2. The Nonqualified Stock Option Award Agreement is hereby amended by deleting Section 4(c) in its entirety and inserting in its place Section 4(c) as follows:
For purposes of this Agreement, “Retire” means that you voluntarily terminate your employment with the Company and its Affiliates after having attained a combination of age and years of service that meets the requirements of either Section 4(a)iii or Section 4(a)(iv) above and, prior to such employment termination, you have: (i) given the Company’s Chief People Officer (“CPO”) or your immediate supervisor at least three months’ prior written notice (or such shorter period of time approved in writing by


Exhibit 10.36
the CPO or your immediate supervisor) of your intended retirement date and (ii) completed transition duties and responsibilities as determined by the CPO and/or your immediate supervisor during the notice period in a satisfactory manner, as reasonably determined by either of them. Notwithstanding the foregoing, you shall be deemed to Retire for purposes of this Section if your employment is involuntarily terminated by the Company without Cause after having met one of the age and service requirements set forth above, provided that you have timely completed transition duties and responsibilities as determined by the CPO and/or your immediate supervisor, if any, in a satisfactory manner, as reasonably determined by either of them.
C.Miscellaneous.

1.Continuing Effect. Except as specifically provided herein, the Award Agreements amended by this Amendment shall remain in full force and effect in accordance with their respective terms and are hereby ratified and confirmed in all respects.

2.No Waiver. This Amendment is limited as specified and the execution, delivery and effectiveness of this Amendment shall not operate as a modification, acceptance or waiver of any provision of any of the Award Agreements except as specifically set forth herein.

3.Binding Effect. This Amendment shall be binding upon and inure to the benefit of any successors to the Company and all persons lawfully claiming under Employee.

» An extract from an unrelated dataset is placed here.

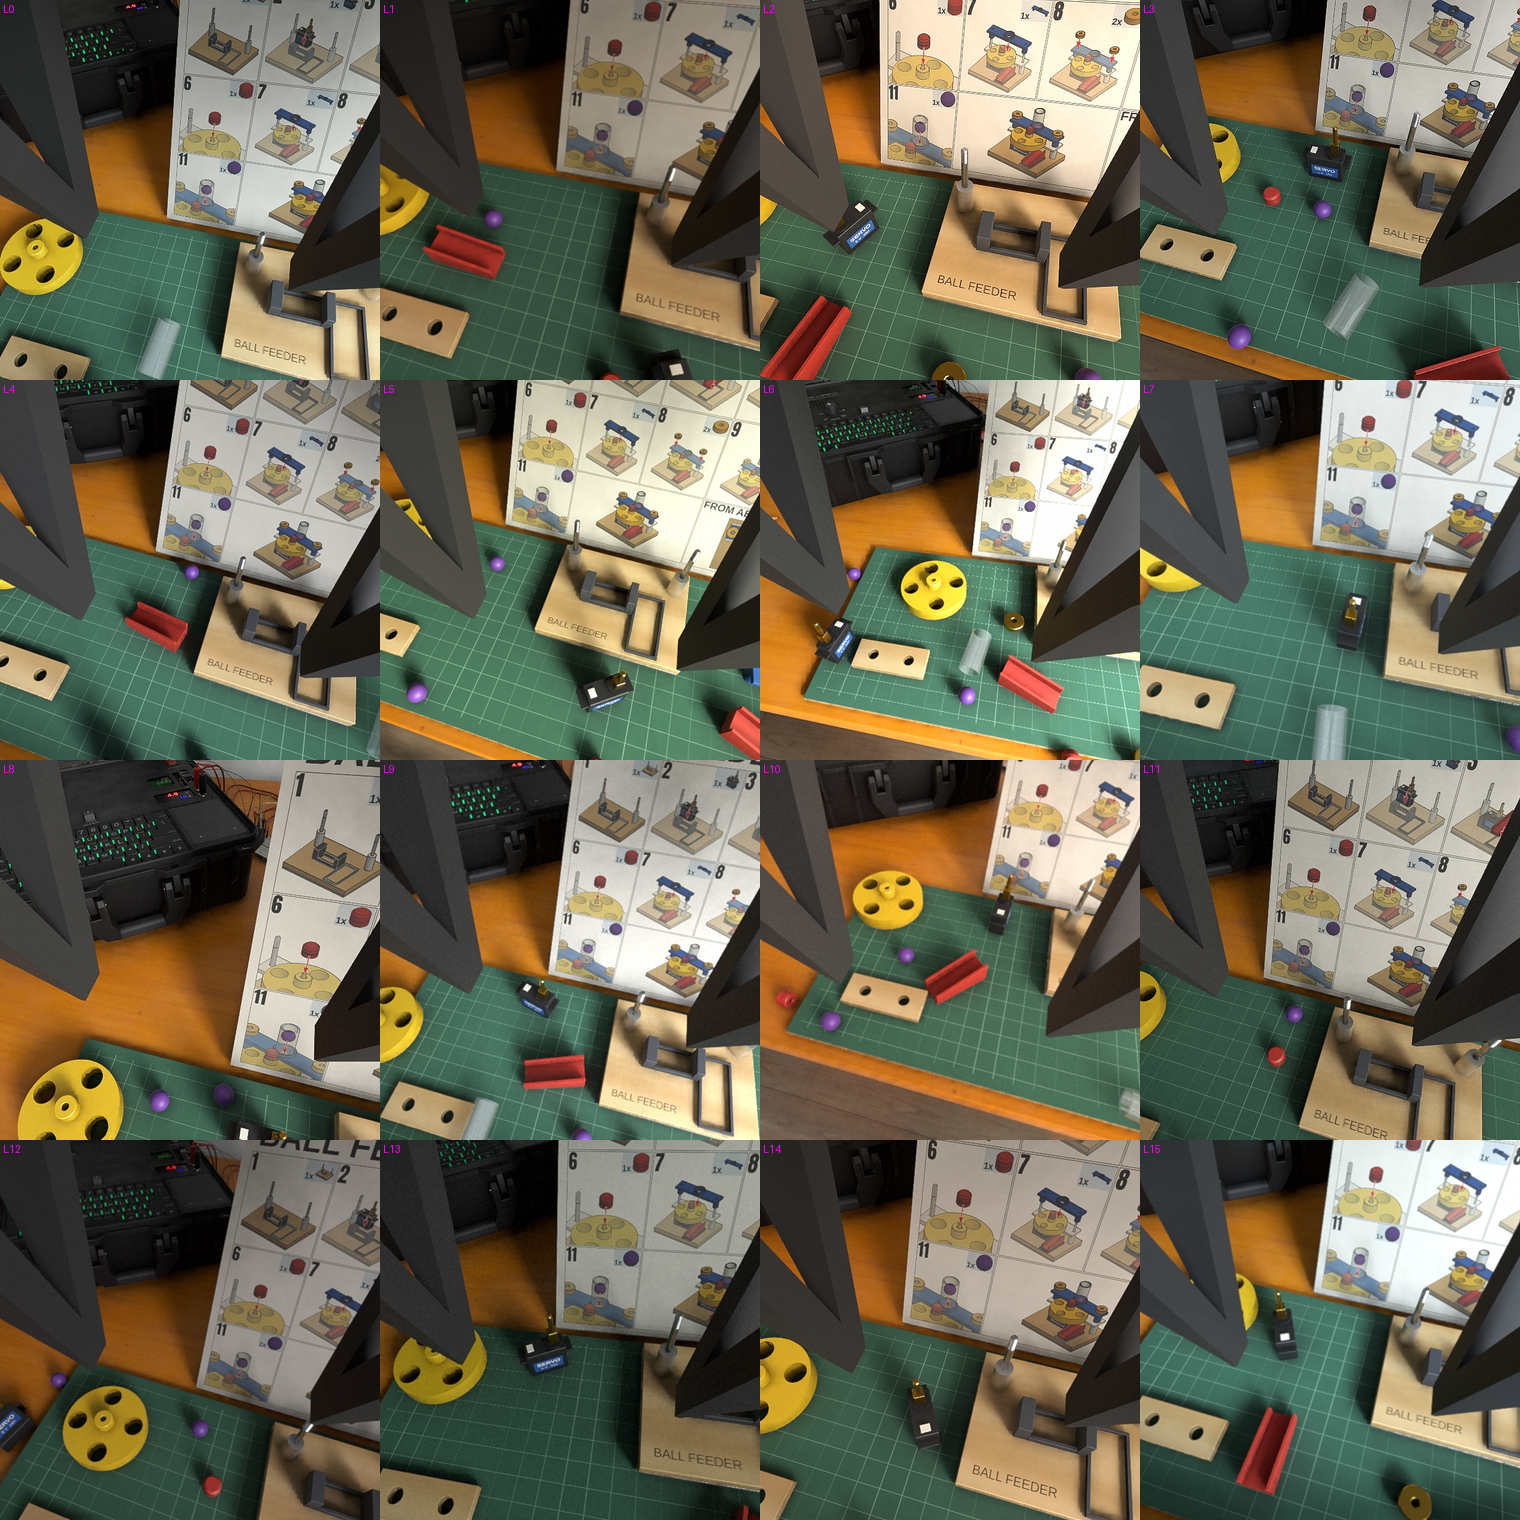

4.Governing Law. This Amendment shall be governed by, and construed in accordance with, the laws of the State of Florida.

Note: The foregoing Exhibit 10.36 to this Form 10-K for the year ended May 25, 2025 is a Form of Amendment to certain award agreements governing the terms of long-term incentive awards issued under the Registrant’s 2015 Omnibus Incentive Plan and Amended & Restated 2015 Omnibus Incentive Plan. The award agreements identified in Section A of the Form of Amendment constitute the agreements governing the terms of incentive awards granted to certain employees in Registrant’s fiscal year 2025. Amendments identical in substance to the foregoing Form of Amendment will be executed and made to all such agreements that govern the terms of previously granted awards set forth in Section A.